There's plenty of brownfield land but perhaps we don't want to build on it

A standard trope in the current arguments about planning permission is that we don't need or want to build on green belt land, or even unproductive agricultural land, because there's so much brownfield land lying around and available. Well, yes, this could be true but why would we want to poison people by sticking houses ontocontaminated land?

Hundreds of homeowners have been told their £400,000 properties could have been built on 'contaminated' land - and it's not safe for their children to play in the area. Environment officers at Tunbridge Wells Borough Council have warned residents of three streets in Paddock Wood, Kent, they may be at risk. They say 'potentially dangerous' chemicals including asbestos and creosote could have seeped in to the ground. The substances could have 'an impact on human health', they added.

This is land that used to be a timber treatment works. And a great deal of such brownfield land lying around the place is contaminated with one thing or another that we now think isn't all that wise to have lying around in a garden.

Fortunately, we do have a solution to this sort of problem. It involves that complex thing called "price". Along with the mystifying to many interactions of "markets".
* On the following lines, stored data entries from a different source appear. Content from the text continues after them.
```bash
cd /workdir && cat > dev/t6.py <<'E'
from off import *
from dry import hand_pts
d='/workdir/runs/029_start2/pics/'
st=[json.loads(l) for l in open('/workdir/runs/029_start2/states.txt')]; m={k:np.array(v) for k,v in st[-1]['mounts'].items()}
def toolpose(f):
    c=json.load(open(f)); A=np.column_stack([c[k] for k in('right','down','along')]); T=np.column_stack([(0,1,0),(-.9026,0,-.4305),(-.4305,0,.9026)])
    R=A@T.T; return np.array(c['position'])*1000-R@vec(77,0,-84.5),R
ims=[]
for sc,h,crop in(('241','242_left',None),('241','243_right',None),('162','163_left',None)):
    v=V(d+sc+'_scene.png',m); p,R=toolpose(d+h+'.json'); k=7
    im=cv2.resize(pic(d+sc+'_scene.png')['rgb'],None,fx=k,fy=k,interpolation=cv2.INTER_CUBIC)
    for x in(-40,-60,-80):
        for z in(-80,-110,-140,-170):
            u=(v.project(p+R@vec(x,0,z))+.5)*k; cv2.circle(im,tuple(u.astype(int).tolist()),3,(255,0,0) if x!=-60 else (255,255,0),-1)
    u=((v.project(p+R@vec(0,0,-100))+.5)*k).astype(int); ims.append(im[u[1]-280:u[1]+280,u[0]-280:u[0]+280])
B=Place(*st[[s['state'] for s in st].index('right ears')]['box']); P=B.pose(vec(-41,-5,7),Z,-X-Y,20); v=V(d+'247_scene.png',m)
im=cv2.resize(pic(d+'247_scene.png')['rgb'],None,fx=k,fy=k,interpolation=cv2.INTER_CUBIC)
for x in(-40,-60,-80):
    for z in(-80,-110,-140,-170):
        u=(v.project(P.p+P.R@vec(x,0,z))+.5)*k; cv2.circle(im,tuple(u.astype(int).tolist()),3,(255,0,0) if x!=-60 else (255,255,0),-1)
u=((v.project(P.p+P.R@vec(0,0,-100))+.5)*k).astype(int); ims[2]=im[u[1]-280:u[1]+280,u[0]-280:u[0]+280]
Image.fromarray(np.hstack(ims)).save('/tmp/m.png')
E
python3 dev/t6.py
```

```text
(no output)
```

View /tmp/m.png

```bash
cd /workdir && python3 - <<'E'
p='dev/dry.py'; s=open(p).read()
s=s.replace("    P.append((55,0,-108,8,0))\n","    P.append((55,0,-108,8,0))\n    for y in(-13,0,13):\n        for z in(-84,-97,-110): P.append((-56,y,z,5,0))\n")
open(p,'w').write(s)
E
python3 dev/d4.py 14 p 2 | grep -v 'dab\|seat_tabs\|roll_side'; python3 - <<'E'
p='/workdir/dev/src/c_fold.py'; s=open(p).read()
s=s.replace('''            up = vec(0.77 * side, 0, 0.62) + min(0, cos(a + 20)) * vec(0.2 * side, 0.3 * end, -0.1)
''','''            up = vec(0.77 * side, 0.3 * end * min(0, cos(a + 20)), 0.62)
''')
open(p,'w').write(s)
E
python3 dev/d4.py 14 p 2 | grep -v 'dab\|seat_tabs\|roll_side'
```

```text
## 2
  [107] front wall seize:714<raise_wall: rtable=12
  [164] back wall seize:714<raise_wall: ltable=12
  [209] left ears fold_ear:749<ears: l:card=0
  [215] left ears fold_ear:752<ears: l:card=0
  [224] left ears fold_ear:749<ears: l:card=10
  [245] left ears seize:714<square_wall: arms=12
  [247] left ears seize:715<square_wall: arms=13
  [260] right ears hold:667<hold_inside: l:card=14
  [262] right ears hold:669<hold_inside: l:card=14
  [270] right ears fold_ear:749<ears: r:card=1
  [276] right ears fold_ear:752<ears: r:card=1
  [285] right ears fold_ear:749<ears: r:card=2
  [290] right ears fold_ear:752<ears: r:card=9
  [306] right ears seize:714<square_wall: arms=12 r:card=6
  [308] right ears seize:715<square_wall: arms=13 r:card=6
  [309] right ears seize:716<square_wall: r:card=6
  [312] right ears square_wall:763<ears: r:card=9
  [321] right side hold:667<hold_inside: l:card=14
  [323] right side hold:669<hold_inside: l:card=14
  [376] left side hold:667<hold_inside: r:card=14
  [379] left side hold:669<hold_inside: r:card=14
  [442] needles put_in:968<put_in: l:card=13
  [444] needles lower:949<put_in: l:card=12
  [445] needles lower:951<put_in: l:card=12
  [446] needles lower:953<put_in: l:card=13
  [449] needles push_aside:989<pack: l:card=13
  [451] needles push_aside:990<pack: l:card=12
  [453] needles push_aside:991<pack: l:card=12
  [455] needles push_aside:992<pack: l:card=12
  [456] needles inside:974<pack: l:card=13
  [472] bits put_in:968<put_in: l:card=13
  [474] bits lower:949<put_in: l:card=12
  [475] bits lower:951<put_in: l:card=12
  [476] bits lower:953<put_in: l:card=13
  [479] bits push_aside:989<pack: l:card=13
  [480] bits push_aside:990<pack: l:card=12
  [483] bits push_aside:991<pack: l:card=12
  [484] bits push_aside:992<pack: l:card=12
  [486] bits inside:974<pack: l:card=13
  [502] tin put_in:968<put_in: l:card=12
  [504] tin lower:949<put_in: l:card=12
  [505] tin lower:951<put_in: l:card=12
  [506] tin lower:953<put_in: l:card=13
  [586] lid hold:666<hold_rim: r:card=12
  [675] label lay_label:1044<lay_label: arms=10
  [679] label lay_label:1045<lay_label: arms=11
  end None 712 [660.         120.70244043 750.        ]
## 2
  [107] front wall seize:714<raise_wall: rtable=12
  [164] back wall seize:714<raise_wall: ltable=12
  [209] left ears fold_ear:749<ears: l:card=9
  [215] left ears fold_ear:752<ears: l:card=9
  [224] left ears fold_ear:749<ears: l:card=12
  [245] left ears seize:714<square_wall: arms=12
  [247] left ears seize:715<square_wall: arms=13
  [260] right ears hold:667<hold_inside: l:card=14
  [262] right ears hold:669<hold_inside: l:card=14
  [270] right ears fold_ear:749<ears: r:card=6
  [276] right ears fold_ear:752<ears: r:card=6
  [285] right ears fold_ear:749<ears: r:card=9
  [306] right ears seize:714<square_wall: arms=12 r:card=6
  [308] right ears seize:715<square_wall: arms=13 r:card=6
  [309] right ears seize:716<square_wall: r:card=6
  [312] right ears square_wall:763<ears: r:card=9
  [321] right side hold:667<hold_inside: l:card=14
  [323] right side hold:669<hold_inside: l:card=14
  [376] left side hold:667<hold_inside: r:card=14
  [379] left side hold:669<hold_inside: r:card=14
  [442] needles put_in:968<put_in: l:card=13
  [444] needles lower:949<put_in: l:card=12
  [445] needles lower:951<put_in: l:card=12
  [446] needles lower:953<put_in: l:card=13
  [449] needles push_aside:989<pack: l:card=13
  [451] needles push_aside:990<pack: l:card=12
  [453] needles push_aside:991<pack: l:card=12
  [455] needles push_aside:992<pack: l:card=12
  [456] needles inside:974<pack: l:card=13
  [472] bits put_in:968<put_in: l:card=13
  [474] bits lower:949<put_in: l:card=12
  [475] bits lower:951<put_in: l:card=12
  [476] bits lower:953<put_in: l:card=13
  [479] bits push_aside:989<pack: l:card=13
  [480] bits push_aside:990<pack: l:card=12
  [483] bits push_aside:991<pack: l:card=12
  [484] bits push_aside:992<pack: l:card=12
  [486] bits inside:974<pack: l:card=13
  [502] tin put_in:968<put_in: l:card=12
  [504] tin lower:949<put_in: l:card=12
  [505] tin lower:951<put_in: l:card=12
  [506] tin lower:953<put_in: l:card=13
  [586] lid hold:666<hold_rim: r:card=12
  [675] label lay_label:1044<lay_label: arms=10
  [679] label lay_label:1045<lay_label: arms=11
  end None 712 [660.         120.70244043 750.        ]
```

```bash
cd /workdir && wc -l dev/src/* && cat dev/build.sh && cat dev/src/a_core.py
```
We could, for example, have a rational and sensible system of planning to allow low density building where people actually want to live, as we outlined in Land Economy. There would then be that magical "price" stuff happening. Brownfield land that was, by virtue of location or ease of cleaning up, worth more than more rural land for building upon would get built upon. That which is not worth more than the costs of clean up would not. And so, by that miracle of "markets" we would be creating the most value possible by creating that valuable housing at the least cost. And, of course, the synonym for "creating the most value" is "making us all richer".

Plus we'd avoid the possibility of poisoning an entire generation of children by insisting that they live in houses built on polluted land.

Amazing what markets unconstrained by ridiculous regulation can achieve really.